И сегодня меня волнует это воспоминание: отчего взрослую женщину, прошедшую допросы на Лубянке и лагеря, могли трогать эти душераздирающие дешевые мелодрамы, к тому же экзотического антуража?

Впрочем, может быть, и сегодня матерые уголовники в лагерях рыдают, когда им показывают индийские фильмы. А чувствительность – обратная сторона жестокости. Ведь и Толпыгина на самом деле была весьма жестким человеком…

Занятия наши тем временем продвигались. Р-р-р , рычала на меня

Толпыгина по утрам, показывая, куда при этом надо девать язык, я отвечал л-л-л . После серии этих неудачных попыток она бесцеремонно жестким пальцем засовывала мой язык внутрь моего рта и опять рычала.

Р-р-р , говорила она, л-л-л , откликался я. Когда мы уставали, она усаживала меня рисовать, а сама ненадолго уходила из дому. Я рисовал

– ее, мою наставницу, с оранжевыми волосами, с зелеными глазами, с ножками-палочками. Потом, рассматривая рисунки, она смеялась, спрашивала: себя я узнаю, а где же ты, мой кавалер? Мне и теперь непонятно, отчего она, такая яркая, тогда была одна. Ты же мой кавалер ? – спрашивала она. Каварел , отвечал я, радостно кивая.

В один из дней она, вернувшись, сказала:

– Что ж, сладкого тебе нельзя, так что получай-ка орехи. – И насыпала в глубокую керамическую миску земляных орехов – с верхом.

Орехи мне очень понравились. В отличие от орехов надземных, эти были похожи на белых шершавых гусениц, смачно лопались, если сдавить их в пальцах. Кроме того, вместо одного ядрышка у них внутри было по два, а то и по три, и каждый орешек был укутан дивной красной шелухой, совсем невесомой, которую легко можно было просто сдунуть. Теперь у меня было занятие – не все же крутить глобус, который мне подсунула

Толпыгина, полагая, очевидно, что, скажем, ее рассказы об Африке и в придачу чтение Айболита поможет мне сносно произнести фр вместо

фл . Не все же – еще одно ухищрение хозяйки – листать громадный немецкий атлас мира, который я упорно называл атрас , ну, как

матлас . Нет, орехи были много интереснее, с ними я, если уж взрослым так хочется, скажу как-нибудь р к месту, ведь внутри

орех оно было.

В первый раз я умял всю миску и ужинать уже не мог. На следующий день моя воспитательница принесла следующую порцию, я съел и ее, и к ночи у меня подскочила температура, я облевал всю постель, впал в забытье и бредил. В бреду, мне потом сказали, я хорошо выговаривал

Толпыгина , по-видимому, зовя свою кавалершу . Короче говоря, орехи отравили меня, потому что маленький человек не должен съедать земляных орехов в количестве, которое тянет на четверть его собственного веса.

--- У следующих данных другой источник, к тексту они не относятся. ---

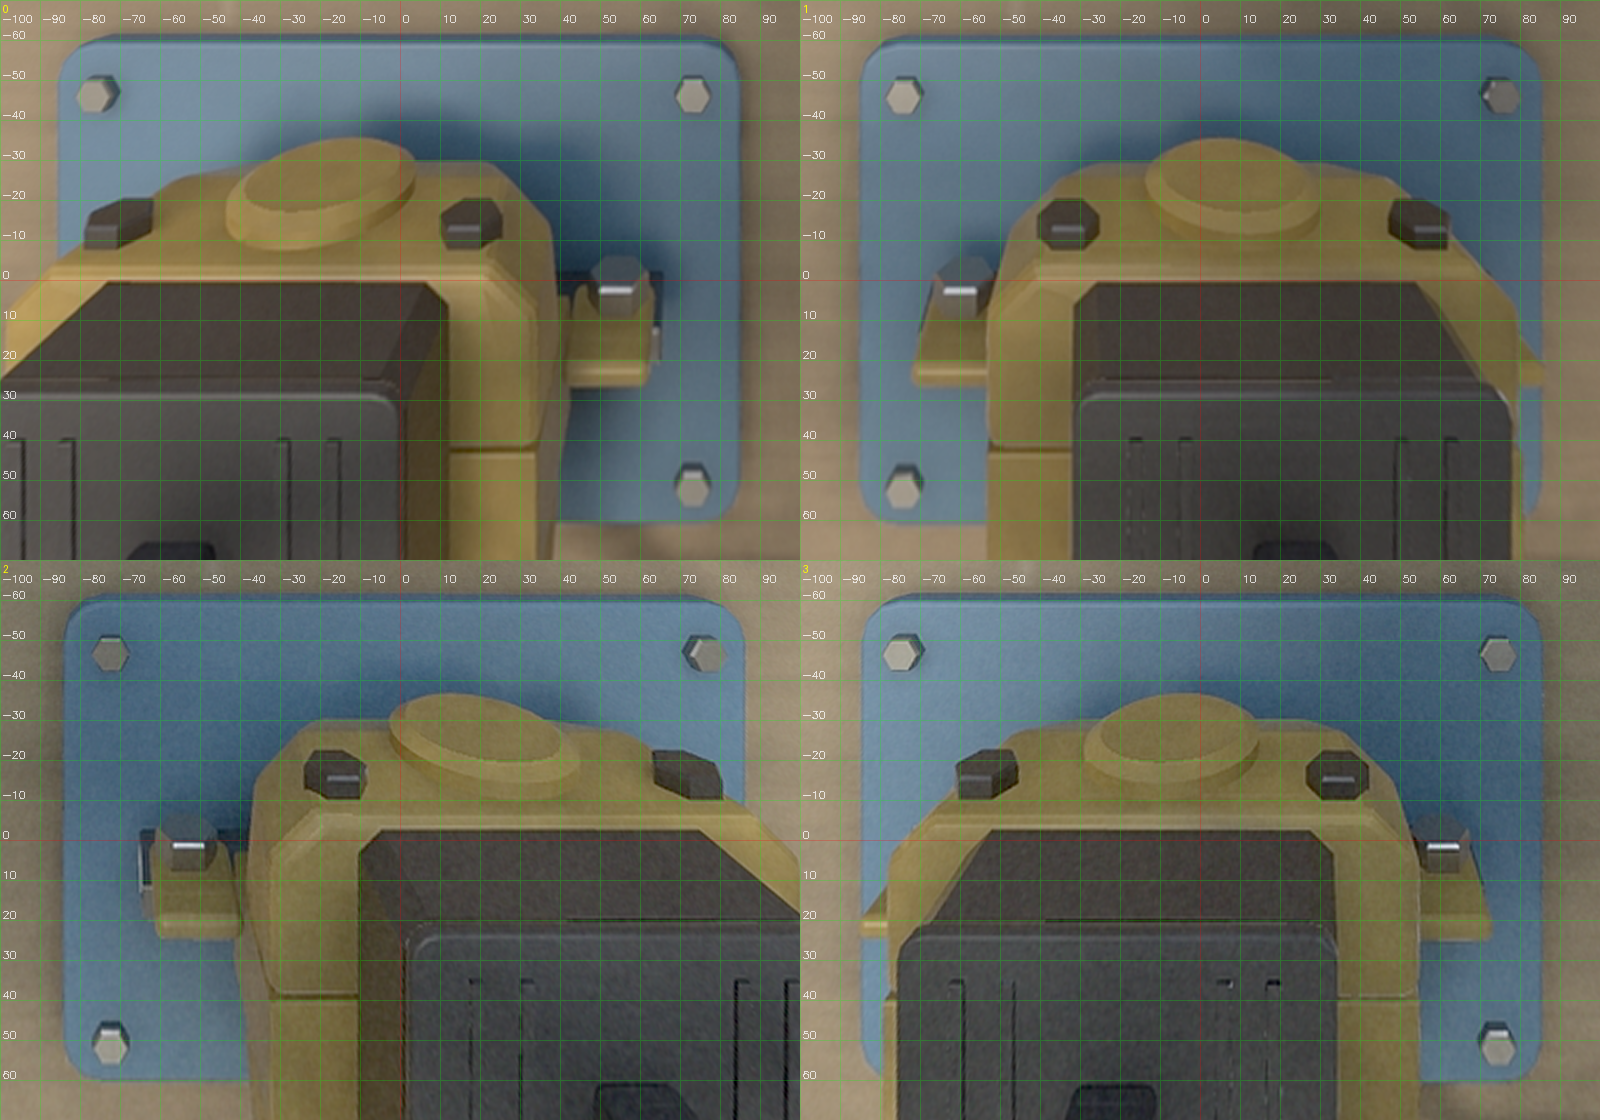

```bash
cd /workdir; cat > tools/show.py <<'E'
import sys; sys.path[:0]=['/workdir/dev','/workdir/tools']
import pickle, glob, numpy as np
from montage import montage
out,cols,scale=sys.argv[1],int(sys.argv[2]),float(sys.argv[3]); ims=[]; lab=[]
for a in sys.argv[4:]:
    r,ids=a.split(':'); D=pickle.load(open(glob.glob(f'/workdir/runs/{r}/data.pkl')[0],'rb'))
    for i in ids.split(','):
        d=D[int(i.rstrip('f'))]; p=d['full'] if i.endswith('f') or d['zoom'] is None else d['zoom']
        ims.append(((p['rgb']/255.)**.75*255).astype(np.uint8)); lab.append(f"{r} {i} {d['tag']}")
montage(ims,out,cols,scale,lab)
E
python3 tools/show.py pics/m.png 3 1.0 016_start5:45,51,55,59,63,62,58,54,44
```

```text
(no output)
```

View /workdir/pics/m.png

Приходил доктор, мне ставили клизмы, я гадил на простыни, потому что от слабости не мог сползти на горшок, приехала мать, меня закутали, потому что озноб не проходил, вынесли на улицу, положили в такси и увезли в Химки. Меня встретил рыжий кот и бабушка, а из Москвы был вызвал отец. Он ничего не сказал по поводу моего пребывания у материнской подруги, и само это молчание таило грозное осуждение. Он сел у моей кроватки за ширмой на табурете и раскрыл том Жюля Верна.

– Не хочу больше ор-р-рехов, – отчетливо произнес я.

– Вот видишь, Юра! – воскликнула моя мать. – Толпыгина все-таки поставила ему р .

– Вижу, – сказал отец и стал мне читать про капитана Немо.

Матери уже нечего было добавить. И бабушка только покачала головой.

А рыжий кот вспрыгнул на мою кроватку и устроился в ногах.

– А почему у Толпыгиной мужа нет? – спросил я отца. Причем л вышло вполне натурально и вполне к месту.

Отец не ответил, а продолжал читать. Надеюсь, позже Толпыгина вышла замуж за своего психиатра по любви.